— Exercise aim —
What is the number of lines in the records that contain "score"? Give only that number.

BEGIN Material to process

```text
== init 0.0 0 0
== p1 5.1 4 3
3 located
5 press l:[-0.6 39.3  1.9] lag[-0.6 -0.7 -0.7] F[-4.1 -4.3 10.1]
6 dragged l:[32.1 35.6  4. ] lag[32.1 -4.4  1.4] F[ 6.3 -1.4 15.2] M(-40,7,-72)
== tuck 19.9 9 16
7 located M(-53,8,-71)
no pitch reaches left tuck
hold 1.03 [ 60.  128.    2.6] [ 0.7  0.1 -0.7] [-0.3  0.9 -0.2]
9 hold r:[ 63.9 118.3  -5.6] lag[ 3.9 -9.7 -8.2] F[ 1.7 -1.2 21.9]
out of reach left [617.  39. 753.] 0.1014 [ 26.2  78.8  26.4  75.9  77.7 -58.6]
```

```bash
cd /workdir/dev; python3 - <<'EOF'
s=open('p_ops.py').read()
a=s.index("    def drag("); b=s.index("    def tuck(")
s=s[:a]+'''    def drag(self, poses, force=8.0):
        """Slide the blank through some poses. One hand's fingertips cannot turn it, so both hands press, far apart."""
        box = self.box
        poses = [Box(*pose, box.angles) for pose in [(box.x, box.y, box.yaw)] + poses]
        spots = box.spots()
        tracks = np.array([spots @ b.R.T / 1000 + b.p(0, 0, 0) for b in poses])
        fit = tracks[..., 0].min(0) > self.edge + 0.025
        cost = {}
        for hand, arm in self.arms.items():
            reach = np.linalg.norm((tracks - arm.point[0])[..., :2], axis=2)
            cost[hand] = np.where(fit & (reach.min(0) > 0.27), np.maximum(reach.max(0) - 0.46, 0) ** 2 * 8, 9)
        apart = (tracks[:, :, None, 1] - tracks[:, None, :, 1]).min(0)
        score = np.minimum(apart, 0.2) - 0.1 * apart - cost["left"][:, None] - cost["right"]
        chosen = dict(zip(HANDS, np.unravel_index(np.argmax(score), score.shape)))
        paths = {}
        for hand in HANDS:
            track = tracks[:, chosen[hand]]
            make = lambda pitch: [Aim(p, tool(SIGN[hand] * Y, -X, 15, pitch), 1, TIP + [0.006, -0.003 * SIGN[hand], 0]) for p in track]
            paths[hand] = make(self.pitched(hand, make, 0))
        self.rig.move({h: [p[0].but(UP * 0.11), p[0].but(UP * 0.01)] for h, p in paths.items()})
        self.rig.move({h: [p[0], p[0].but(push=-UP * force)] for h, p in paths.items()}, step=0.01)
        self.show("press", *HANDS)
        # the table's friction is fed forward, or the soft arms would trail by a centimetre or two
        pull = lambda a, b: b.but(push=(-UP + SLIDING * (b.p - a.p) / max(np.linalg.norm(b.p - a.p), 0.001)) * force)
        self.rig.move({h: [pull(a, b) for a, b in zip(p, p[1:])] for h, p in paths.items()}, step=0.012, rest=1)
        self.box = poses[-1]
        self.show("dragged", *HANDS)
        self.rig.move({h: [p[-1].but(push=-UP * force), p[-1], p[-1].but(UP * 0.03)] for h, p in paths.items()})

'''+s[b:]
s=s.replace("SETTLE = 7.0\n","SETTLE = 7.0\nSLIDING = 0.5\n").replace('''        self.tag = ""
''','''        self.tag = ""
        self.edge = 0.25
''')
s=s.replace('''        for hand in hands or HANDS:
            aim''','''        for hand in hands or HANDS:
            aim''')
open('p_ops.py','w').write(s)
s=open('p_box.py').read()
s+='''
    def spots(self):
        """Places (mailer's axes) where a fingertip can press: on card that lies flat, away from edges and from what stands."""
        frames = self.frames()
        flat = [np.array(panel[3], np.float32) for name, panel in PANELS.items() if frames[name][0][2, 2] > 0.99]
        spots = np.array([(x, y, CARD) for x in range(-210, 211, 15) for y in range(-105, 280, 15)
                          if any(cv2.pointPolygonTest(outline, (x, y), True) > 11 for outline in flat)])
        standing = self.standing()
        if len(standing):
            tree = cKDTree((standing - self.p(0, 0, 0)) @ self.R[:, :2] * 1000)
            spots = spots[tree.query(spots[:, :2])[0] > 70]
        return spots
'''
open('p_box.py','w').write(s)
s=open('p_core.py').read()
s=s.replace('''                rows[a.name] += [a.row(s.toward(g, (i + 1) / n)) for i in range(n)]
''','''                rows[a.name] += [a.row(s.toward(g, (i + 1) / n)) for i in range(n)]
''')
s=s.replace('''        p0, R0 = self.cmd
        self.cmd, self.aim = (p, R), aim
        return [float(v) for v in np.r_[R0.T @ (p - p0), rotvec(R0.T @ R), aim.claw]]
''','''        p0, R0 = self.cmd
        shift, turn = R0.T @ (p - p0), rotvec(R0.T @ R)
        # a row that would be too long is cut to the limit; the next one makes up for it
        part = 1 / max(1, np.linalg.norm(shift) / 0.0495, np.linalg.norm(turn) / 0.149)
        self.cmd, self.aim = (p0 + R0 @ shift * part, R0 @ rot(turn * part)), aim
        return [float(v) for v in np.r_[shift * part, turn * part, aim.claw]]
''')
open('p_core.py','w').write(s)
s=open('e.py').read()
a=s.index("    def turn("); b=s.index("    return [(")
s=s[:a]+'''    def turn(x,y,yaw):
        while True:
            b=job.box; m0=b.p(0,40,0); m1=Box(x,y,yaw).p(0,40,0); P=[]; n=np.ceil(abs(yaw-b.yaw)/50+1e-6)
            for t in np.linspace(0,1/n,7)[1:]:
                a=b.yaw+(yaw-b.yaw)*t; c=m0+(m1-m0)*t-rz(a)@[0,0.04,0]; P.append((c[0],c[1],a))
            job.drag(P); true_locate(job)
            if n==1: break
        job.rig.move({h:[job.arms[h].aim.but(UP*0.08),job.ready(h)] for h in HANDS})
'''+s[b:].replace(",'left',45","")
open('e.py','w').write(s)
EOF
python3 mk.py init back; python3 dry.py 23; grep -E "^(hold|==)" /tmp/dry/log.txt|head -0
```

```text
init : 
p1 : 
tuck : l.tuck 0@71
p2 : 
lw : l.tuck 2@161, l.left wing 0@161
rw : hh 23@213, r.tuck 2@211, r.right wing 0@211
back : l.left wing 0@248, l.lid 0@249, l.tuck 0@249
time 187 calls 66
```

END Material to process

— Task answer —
2